( Courtesy Jackson Farming Co. )

Sweet potato grower-shipper Wayne Bailey Produce, Chadbourn, N.C., is closing after 85 years, and its customers will now be served by Jackson Farming Co.

All Bailey sales personnel will work for Jackson Farming, Autryville, N.C., and the Bailey brand names will still be available to customers, according to a news release.

“This will help Jackson Farming Co. expand its presence in the sweet potato industry, with the 2019 crop, while ensuring that Wayne Bailey’s loyal customers continue to receive the highest level of service that they are accustomed to,” according to a news release.

Jackson Farming grows melons and other fruits, as well as mixed vegetables and sweet potatoes. The Wayne Bailey deal will greatly expand its offering of sweet potatoes, however. Jackson Farming is expanding production capabilities to cover retail, foodservice and export customer needs, according to the release.

The company will now offer sweet potato count cartons, microwaveable products (including steam bags) and tray packs, according to the release.

Wayne Bailey brands that will be offered by Jackson Farming include:

  • Playboy;
  • GoodBuy;
  • Nutritional Allstar;
  • We be Yammin’;
  • Sampson King; and
  • George’s Foods.

Matt Solana, vice president of operations and supply chain at Jackson Farming, said the company does not plan to continue to offer the fresh-cut line under the George’s Food label. Wayne Bailey expanded into fresh-cut with the label in 2006, and has offered shreds, sticks, cubes, slabs, purees and other options.
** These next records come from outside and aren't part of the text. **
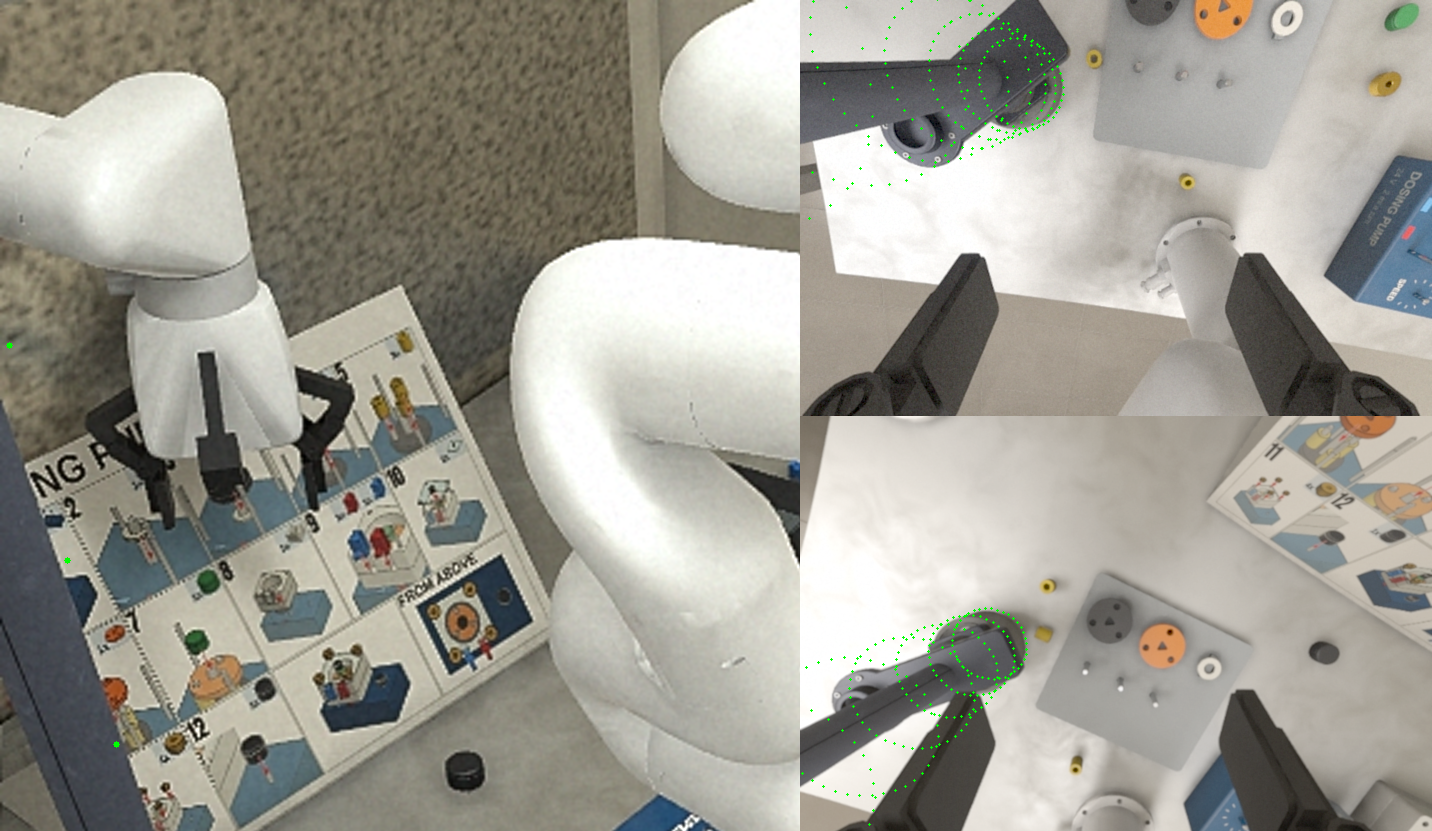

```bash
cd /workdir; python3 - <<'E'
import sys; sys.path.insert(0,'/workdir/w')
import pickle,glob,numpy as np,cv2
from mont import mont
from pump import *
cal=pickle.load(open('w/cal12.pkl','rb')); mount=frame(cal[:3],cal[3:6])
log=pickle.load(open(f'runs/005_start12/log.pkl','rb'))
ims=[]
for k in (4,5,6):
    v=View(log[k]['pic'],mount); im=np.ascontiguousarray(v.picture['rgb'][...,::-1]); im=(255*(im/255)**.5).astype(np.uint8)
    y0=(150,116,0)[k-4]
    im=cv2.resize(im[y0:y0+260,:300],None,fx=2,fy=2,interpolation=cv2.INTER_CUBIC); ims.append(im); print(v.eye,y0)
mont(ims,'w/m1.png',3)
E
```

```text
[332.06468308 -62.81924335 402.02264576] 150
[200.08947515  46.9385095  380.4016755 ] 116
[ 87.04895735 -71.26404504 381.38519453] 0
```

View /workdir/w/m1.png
That brand is named after Wayne Bailey’s George Wooten, who joined the company in 1977 and became its president in 1991. He will remain with the company “throughout the process to ensure a smooth transition,” according to the release, but Solana said he will not be employed by Jackson Farming after that.

The Wayne Bailey sales staff will retain their phone numbers and e-mail addresses.

Wayne Bailey Produce, which filed for Chapter 11 bankruptcy in January 2018, received approval of its restructuring plan in September. Unfortunately for sweet potato and other commodity growers in North Carolina and nearby states, hurricanes Florence and then Michael damaged their crops last fall.